Military operation in India in the 1980s

Operation Black Thunder is the name given to two operations that took place in India in the late 1980s to remove Sikh militants from the Golden Temple using National Security Guard commandos and Border Security Force personnel.

Like Operation Blue Star, the operation was to neutralize the Sikh militants based in the Golden Temple in Amritsar, Punjab.

==Operation Black Thunder I==

The first Operation Black Thunder took place on 30 April 1986. About 200 radical Sikh militants had been occupying the temple premises for the last 3 months. The operation was commanded by Kanwar Pal Singh Gill, who was the DGP of Punjab. About 300 National Security Guards commandos stormed the Golden Temple, the holiest shrine of the Sikhs, along with 700 Border Security Force troops and captured about 200 Sikh militants. One person was killed and two were injured. All of those who were arrested were released a few months after the Operation on account of a lack of evidence.The operation, which lasted eight hours, was approved by then Chief minister of Punjab Surjit Singh Barnala of Shiromani Akali Dal.

There were heavy negative reactions to the Operation. Parkash Singh Badal and Amrinder Singh along with 27 Akali MLAs broke from Barnala's party and formed their own party. Soon after SGPC president Gurcharan Singh Tohra joined them. Barnala was later ostracised by the Sikhs for his role in the operation. Years later he submitted to the Akal Takht Jathedar who made Barnala serve devotees in the Golden temple and other historic gurdwaras to atone for his mistakes.

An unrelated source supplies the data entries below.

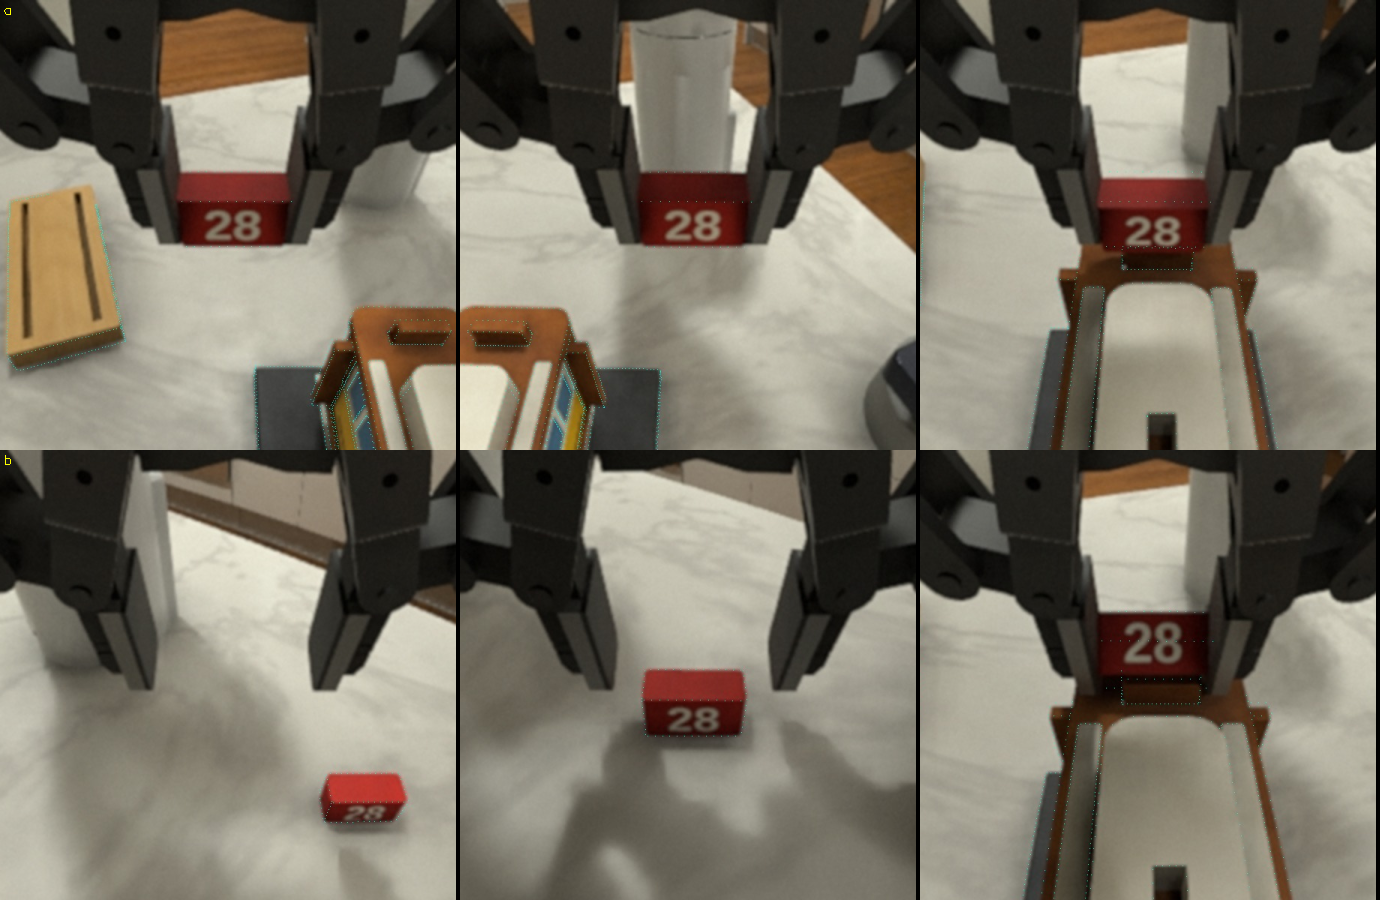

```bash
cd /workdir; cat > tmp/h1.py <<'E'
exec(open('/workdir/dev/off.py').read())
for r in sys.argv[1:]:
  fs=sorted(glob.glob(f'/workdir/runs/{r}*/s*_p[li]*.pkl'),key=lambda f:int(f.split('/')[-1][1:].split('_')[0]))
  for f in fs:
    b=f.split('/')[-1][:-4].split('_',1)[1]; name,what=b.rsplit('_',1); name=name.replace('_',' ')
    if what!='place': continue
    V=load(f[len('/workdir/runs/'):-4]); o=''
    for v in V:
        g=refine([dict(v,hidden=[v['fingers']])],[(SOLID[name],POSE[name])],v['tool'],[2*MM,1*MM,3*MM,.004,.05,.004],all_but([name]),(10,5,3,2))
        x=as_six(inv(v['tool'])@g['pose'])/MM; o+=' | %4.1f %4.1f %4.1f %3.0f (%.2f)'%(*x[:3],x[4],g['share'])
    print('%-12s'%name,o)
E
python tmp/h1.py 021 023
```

==Operation Black Thunder II==

Arms recovered from surrendered militants

Operation Black Thunder II (sometimes referred to as Operation Black Thunder) began on 9 May 1988 in Amritsar and ended with the surrender of the militants on 18 May. The operation was under control of the Union Home Ministry and had been planned since early 1988. In early 1988 the government created a model of the Golden Temple in the Aravalli Hills where National Security Guards practiced the operation. They later practiced the Operation in a high school and college in Harayana. The Special Action Group commandos had already started to grow their hair so they could blend in as Sikhs during the operation.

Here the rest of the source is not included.